Defn: To shed or cast; to change; to molt; as, the hawk mewed his
feathers.
Nine times the moon had mewed her horns. Dryden.

MEW
Mew, v. i.

Defn: To cast the feathers; to molt; hence, to change; to put on a
new appearance.
Now everything doth mew, And shifts his rustic winter robe.
Turbervile.

MEW Mew, n. Etym: [OE. mue, F. mue change of feathers, scales, skin, the time or place when the change occurs, fr. muer to molt, mew, L. mutare to change. See 2d Mew.]

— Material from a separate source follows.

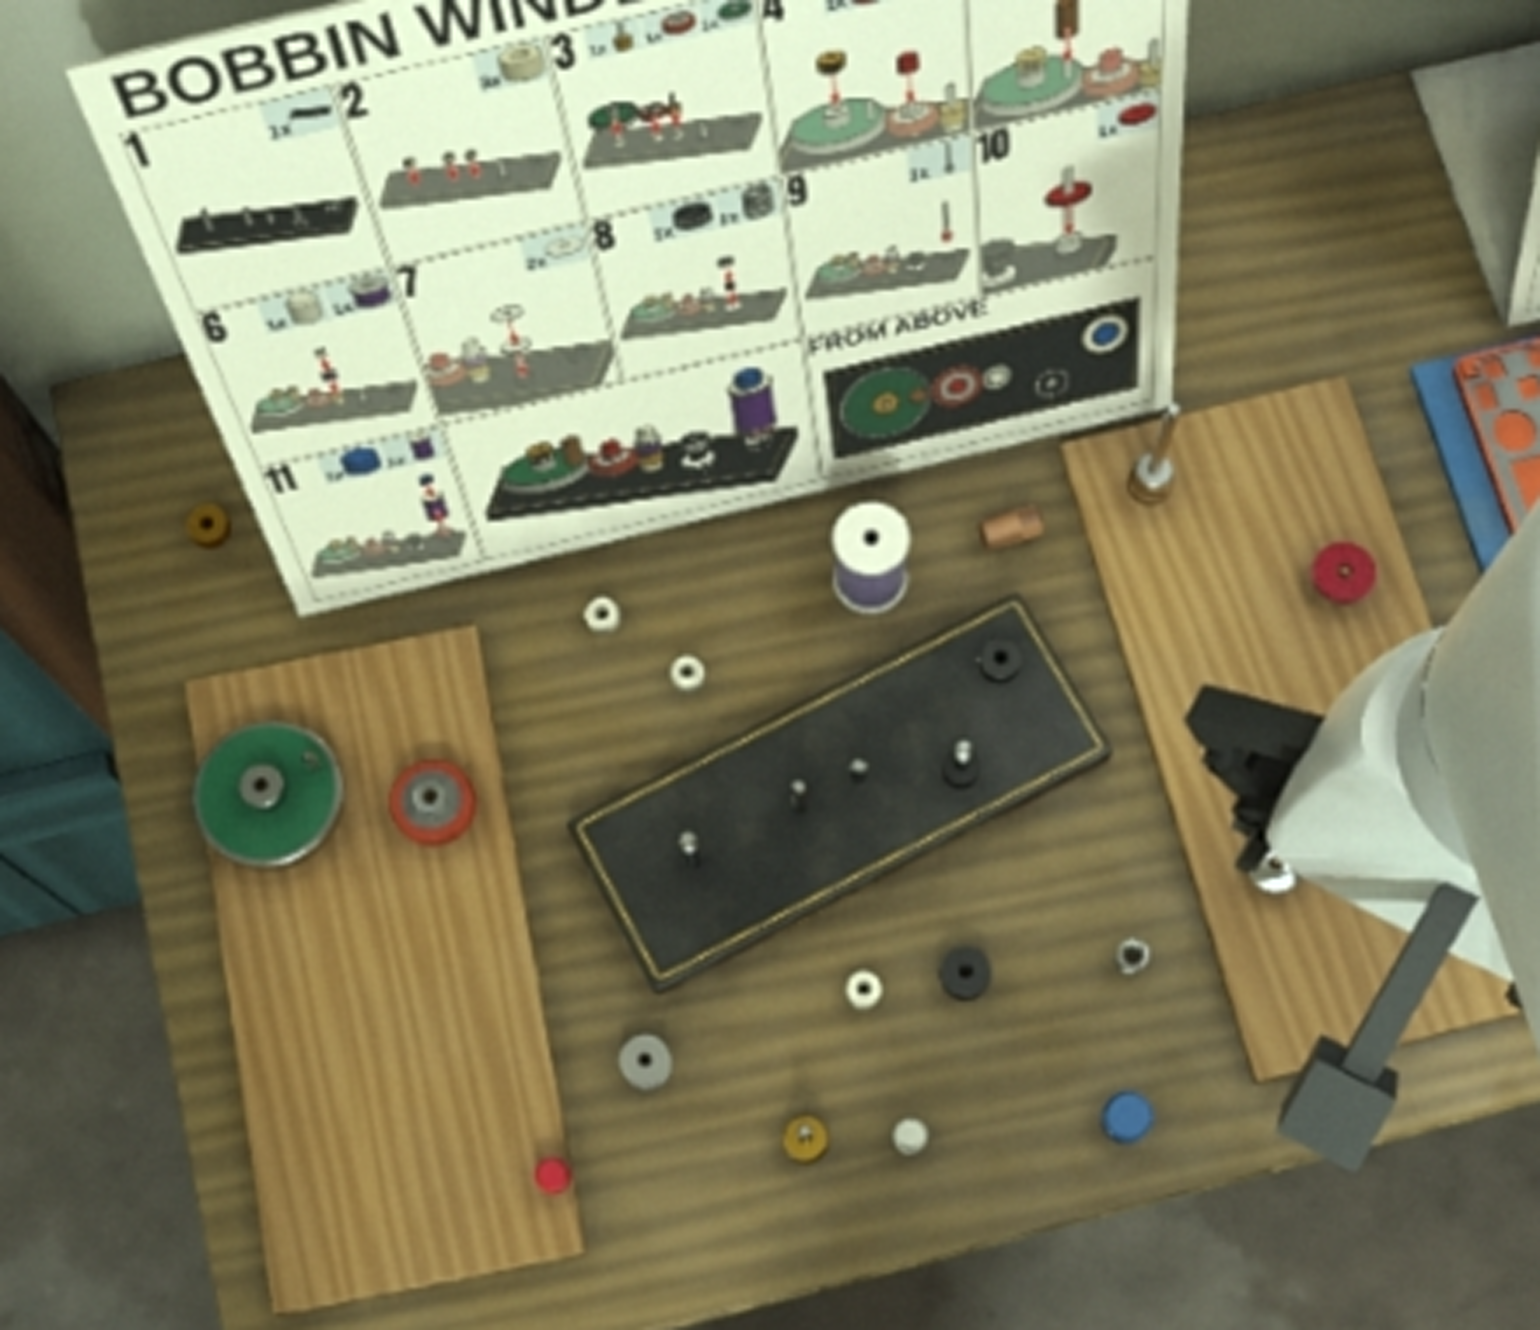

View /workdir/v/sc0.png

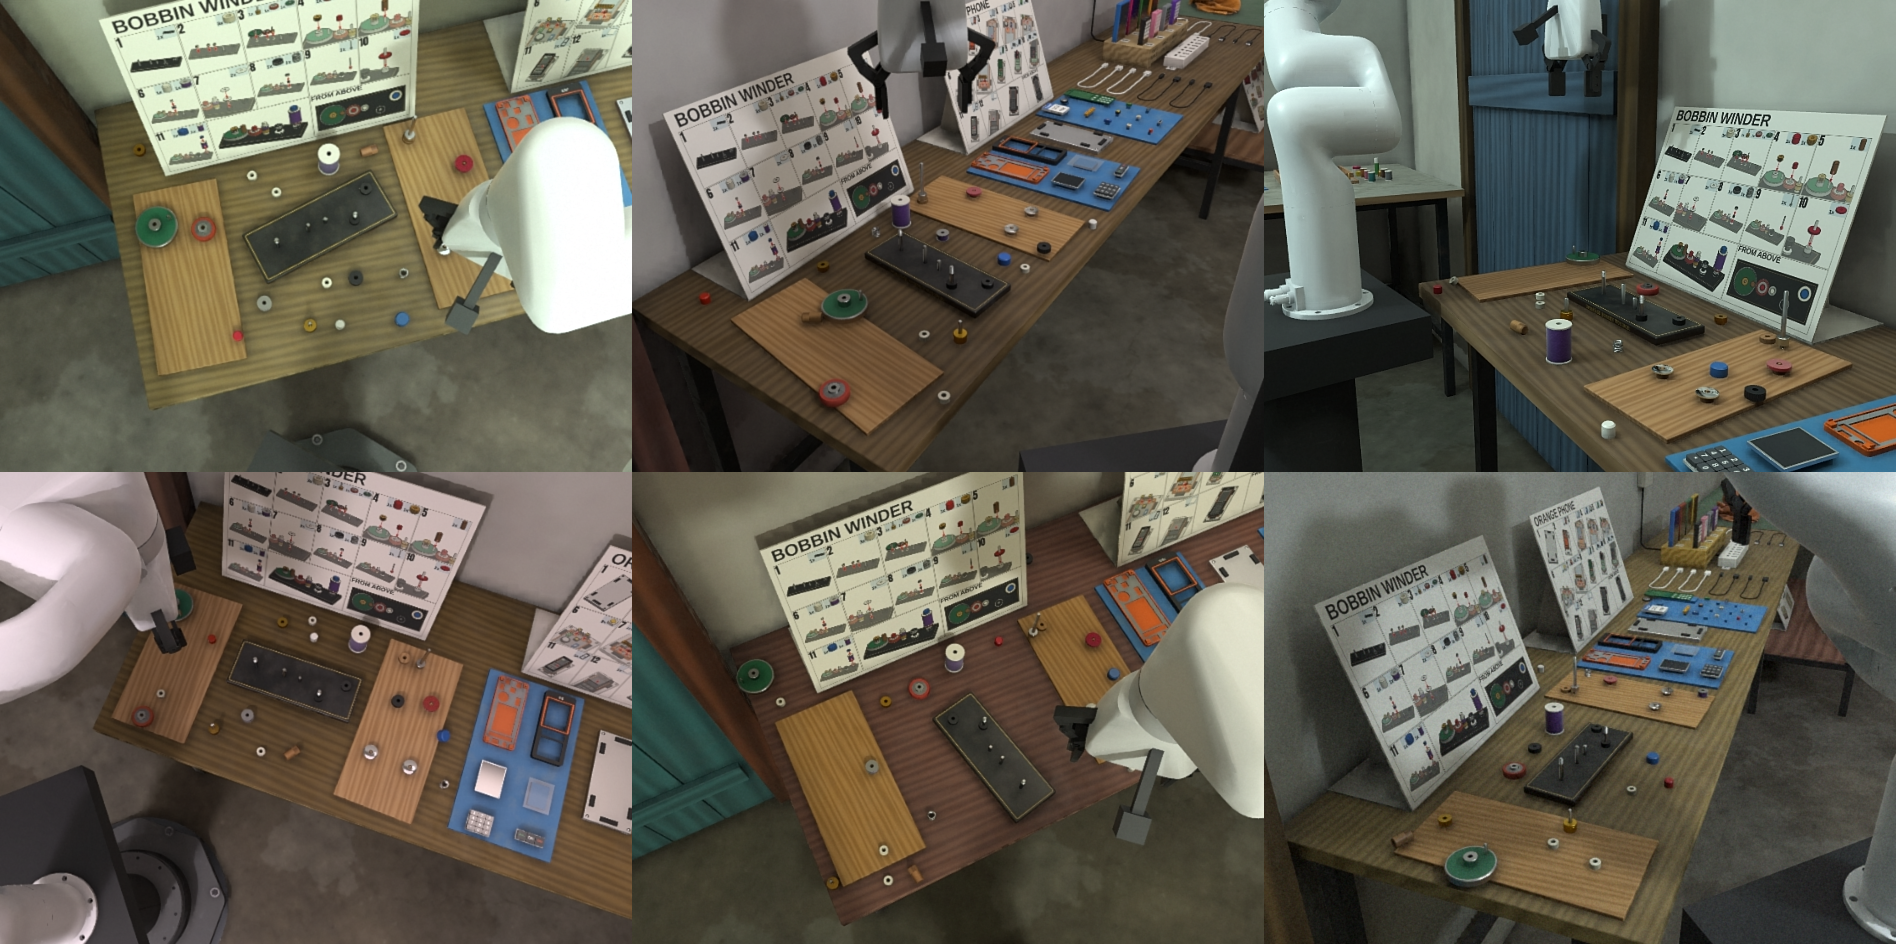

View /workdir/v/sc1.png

1. A cage for hawks while mewing; a coop for fattening fowls; hence, any inclosure; a place of confinement or shelter; — in the latter sense usually in the plural. Full many a fat partrich had he in mewe. Chaucer. Forthcoming from her darksome mew. Spenser. Violets in their secret mews. Wordsworth.

2. A stable or range of stables for horses; — compound used in the plural, and so called from the royal stables in London, built on the site of the king's mews for hawks.

MEW
Mew, v. t. Etym: [From Mew a cage.]

Defn: To shut up; to inclose; to confine, as in a cage or other
inclosure.
More pity that the eagle should be mewed. Shak.
Close mewed in their sedans, for fear of air. Dryden.

MEW
Mew, v. i. Etym: [Of imitative origin; cf. G. miauen.]

Defn: To cry as a cat. [Written also meaw, meow.] Shak.